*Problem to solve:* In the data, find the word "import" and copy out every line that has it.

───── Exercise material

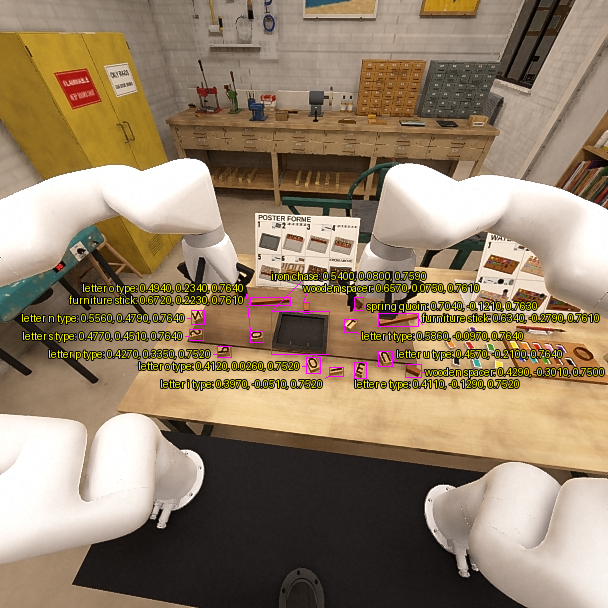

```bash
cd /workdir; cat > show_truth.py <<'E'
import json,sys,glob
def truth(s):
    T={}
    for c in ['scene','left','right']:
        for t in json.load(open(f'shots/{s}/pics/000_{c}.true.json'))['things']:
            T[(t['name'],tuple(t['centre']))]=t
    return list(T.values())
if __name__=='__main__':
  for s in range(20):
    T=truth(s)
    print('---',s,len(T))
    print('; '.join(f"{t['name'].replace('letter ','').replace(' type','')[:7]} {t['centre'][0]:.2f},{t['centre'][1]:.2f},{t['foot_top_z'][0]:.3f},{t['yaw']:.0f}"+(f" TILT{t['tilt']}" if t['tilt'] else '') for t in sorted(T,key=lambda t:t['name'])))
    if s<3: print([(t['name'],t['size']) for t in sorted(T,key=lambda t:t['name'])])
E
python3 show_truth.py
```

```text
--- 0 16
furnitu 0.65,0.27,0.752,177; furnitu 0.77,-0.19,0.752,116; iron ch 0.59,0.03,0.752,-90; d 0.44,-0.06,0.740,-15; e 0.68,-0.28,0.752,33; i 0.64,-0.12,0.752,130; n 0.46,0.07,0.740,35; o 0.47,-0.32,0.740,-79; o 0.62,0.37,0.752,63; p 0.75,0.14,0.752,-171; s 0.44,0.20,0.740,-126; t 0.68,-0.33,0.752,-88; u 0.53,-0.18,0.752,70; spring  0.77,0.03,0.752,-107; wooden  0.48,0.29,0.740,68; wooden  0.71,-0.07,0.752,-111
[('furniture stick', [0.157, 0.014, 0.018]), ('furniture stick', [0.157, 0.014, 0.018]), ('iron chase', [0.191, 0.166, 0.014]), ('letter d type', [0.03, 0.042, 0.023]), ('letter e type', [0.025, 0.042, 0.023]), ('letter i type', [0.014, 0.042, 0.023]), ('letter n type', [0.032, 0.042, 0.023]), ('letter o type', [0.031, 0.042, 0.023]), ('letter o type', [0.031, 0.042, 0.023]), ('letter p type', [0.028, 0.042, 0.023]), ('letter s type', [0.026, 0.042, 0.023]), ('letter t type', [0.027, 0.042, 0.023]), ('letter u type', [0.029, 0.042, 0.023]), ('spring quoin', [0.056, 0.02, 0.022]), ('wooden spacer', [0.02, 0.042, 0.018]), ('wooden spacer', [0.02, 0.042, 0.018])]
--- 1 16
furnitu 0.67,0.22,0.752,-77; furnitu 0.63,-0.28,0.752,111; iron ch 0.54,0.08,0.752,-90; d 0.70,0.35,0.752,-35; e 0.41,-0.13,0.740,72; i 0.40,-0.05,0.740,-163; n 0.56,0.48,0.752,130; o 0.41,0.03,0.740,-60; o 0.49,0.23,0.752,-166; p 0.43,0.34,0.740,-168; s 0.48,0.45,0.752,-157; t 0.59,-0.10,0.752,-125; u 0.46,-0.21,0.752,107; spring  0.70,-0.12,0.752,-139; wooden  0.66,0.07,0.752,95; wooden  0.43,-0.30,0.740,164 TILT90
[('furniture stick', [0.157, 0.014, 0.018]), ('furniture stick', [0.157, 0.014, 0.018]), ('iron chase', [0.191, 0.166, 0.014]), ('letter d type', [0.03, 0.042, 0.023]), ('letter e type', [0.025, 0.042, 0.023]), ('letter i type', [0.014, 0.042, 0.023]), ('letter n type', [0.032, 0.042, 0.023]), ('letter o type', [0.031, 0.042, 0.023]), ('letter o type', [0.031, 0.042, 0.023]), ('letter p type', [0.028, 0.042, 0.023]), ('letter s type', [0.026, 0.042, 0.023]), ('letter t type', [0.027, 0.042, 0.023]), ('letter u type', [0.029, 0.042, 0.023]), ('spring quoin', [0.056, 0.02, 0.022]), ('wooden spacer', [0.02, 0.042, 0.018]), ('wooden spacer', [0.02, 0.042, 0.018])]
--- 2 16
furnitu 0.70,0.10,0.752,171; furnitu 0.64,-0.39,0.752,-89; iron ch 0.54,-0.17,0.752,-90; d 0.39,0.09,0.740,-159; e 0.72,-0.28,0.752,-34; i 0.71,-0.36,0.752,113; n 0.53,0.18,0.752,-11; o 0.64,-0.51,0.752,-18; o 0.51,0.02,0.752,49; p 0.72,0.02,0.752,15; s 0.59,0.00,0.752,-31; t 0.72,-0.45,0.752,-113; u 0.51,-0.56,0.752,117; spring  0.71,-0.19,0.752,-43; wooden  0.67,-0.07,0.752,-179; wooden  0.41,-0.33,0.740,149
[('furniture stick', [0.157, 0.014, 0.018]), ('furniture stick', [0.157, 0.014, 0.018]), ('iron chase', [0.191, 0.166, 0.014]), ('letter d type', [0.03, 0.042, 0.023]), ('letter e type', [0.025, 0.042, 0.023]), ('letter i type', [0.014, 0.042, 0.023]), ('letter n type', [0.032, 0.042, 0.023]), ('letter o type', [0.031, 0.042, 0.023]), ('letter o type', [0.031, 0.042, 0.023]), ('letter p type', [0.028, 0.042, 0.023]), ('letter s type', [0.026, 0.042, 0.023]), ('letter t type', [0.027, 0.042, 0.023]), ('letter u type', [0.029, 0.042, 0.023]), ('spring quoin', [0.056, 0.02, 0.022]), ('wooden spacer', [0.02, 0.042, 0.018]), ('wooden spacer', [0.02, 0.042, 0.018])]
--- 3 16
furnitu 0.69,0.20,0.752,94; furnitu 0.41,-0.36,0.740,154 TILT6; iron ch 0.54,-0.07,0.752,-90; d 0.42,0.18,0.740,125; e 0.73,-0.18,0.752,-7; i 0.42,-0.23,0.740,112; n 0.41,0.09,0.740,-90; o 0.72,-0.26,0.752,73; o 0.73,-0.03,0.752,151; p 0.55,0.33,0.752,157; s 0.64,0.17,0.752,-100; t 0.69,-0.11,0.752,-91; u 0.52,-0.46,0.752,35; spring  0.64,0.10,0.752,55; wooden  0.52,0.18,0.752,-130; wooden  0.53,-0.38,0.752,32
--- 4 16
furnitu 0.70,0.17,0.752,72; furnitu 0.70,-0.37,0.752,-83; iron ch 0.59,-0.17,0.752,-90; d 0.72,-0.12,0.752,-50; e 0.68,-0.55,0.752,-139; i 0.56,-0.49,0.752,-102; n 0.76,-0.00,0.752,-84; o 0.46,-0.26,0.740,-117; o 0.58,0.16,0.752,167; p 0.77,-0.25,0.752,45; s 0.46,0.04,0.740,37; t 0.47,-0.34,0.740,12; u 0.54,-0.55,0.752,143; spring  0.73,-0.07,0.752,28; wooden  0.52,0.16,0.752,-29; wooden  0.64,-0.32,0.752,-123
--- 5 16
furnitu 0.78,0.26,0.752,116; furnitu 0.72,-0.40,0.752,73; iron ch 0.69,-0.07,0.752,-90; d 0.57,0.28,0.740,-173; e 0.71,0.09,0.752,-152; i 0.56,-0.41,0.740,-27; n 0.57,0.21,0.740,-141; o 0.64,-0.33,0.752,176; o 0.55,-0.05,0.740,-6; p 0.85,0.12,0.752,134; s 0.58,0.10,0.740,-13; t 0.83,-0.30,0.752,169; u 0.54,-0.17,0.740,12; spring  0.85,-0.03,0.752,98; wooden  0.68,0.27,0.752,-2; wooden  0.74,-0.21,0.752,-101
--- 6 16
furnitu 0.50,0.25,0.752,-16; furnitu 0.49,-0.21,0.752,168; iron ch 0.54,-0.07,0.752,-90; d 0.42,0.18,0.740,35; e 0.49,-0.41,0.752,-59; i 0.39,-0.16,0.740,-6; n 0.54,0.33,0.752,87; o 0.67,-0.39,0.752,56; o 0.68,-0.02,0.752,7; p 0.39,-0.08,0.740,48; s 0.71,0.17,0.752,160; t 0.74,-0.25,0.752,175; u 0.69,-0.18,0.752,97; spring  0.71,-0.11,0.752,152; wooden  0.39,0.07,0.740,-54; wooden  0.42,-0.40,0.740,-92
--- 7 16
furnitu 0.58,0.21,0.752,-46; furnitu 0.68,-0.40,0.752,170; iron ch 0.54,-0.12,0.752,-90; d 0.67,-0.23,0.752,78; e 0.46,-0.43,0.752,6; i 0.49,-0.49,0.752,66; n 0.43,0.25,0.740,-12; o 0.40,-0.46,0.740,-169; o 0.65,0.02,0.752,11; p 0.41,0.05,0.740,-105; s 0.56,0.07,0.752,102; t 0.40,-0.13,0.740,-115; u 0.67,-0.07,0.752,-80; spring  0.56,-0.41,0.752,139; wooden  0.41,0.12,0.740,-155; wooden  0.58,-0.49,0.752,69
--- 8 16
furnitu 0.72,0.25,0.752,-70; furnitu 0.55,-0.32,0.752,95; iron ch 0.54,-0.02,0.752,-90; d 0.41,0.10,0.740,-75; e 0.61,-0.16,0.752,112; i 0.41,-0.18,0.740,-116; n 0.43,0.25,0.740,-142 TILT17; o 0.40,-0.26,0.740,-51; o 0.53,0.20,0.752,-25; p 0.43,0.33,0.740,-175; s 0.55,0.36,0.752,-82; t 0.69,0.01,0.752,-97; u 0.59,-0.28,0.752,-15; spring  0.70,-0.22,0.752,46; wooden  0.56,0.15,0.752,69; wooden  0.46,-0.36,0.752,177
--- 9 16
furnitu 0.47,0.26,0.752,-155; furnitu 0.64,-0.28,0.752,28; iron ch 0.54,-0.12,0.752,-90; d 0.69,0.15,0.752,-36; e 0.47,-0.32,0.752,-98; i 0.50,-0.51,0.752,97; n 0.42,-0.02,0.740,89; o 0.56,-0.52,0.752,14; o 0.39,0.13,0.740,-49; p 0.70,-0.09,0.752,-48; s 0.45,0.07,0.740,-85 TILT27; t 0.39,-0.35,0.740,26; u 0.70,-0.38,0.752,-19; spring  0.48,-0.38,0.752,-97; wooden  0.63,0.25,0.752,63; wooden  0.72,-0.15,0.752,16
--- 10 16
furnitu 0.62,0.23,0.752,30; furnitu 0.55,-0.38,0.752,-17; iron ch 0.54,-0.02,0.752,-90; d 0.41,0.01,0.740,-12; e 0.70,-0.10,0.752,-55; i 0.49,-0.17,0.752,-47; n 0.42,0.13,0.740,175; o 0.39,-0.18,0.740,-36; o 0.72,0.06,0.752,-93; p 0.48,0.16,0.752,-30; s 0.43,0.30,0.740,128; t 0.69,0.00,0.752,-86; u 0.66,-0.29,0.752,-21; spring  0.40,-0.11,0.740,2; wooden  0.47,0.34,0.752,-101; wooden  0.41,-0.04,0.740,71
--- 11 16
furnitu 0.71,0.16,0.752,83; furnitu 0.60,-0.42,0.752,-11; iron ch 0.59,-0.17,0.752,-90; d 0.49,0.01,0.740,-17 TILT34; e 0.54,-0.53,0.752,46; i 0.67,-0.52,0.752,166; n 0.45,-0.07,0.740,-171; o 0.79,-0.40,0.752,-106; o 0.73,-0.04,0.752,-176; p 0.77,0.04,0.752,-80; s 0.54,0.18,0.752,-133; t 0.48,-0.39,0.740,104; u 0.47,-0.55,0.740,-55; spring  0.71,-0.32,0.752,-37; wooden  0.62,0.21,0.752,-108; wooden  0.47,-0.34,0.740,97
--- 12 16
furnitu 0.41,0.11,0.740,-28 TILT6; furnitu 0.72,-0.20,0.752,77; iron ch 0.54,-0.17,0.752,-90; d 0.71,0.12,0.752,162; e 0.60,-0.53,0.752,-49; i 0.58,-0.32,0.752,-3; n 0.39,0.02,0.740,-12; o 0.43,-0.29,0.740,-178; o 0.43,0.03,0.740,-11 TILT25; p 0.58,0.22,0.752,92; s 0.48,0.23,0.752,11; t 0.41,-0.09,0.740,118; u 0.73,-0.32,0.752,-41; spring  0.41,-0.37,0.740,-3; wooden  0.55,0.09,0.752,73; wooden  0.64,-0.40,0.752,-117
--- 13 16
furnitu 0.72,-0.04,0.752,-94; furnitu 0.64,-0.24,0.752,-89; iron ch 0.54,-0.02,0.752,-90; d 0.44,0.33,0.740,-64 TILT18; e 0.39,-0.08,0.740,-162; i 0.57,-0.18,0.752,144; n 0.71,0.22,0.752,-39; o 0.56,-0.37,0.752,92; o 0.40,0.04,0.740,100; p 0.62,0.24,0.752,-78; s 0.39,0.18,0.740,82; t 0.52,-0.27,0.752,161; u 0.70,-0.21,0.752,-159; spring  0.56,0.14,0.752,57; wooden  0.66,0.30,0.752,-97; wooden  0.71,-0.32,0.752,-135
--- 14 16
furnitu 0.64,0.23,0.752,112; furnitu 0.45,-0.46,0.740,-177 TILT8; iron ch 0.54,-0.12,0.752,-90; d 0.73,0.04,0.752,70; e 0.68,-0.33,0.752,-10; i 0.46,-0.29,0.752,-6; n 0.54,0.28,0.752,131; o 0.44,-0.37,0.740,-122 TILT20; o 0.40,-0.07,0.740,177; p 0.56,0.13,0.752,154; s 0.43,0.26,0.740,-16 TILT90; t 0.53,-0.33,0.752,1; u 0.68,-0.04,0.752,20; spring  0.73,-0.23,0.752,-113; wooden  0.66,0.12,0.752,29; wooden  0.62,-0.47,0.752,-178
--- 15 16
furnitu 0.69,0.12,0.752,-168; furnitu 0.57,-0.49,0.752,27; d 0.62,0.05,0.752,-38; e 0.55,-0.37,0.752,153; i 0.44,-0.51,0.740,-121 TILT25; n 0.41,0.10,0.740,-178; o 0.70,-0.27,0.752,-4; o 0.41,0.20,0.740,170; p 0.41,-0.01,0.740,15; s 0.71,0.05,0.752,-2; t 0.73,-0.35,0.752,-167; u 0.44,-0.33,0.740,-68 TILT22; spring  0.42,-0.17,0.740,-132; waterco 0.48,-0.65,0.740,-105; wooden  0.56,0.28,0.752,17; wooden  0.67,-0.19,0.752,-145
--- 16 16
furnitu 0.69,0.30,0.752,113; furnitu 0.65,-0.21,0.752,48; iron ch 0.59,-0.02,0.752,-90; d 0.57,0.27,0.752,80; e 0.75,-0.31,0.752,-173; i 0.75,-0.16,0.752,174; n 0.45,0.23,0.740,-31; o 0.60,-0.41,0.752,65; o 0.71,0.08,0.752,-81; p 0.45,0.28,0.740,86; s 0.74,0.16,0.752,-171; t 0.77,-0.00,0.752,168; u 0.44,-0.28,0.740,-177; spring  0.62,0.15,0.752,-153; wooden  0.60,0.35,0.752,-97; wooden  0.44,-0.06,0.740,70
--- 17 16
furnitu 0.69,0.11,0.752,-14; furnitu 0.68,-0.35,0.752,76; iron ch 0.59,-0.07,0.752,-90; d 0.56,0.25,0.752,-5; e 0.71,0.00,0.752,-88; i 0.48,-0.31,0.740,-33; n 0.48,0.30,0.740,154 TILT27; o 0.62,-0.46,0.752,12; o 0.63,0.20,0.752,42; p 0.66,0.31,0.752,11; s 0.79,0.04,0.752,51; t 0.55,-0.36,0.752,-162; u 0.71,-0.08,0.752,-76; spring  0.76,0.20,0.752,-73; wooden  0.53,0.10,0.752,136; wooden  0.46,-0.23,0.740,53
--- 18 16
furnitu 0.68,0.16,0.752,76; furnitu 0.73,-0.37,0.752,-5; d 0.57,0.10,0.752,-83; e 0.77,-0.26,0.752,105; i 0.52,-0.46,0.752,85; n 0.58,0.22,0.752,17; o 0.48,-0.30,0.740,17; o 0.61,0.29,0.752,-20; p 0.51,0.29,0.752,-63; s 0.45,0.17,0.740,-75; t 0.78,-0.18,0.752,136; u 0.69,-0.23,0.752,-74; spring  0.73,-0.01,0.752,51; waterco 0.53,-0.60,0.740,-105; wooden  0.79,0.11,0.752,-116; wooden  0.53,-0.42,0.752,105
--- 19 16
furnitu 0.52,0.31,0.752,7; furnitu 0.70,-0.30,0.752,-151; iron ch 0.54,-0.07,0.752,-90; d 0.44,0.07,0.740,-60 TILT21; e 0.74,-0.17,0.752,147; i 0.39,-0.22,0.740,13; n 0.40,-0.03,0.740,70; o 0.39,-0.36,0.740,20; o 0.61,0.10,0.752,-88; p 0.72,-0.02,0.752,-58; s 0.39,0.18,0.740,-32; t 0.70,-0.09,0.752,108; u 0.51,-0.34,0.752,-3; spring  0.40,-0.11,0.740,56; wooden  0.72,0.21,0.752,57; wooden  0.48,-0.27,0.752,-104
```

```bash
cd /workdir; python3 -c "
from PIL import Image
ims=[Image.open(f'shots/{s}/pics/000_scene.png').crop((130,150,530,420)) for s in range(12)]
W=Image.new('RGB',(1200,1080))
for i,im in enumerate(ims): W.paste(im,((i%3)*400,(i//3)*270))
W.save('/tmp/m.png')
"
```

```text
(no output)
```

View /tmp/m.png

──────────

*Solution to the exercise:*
import json,sys,glob
from PIL import Image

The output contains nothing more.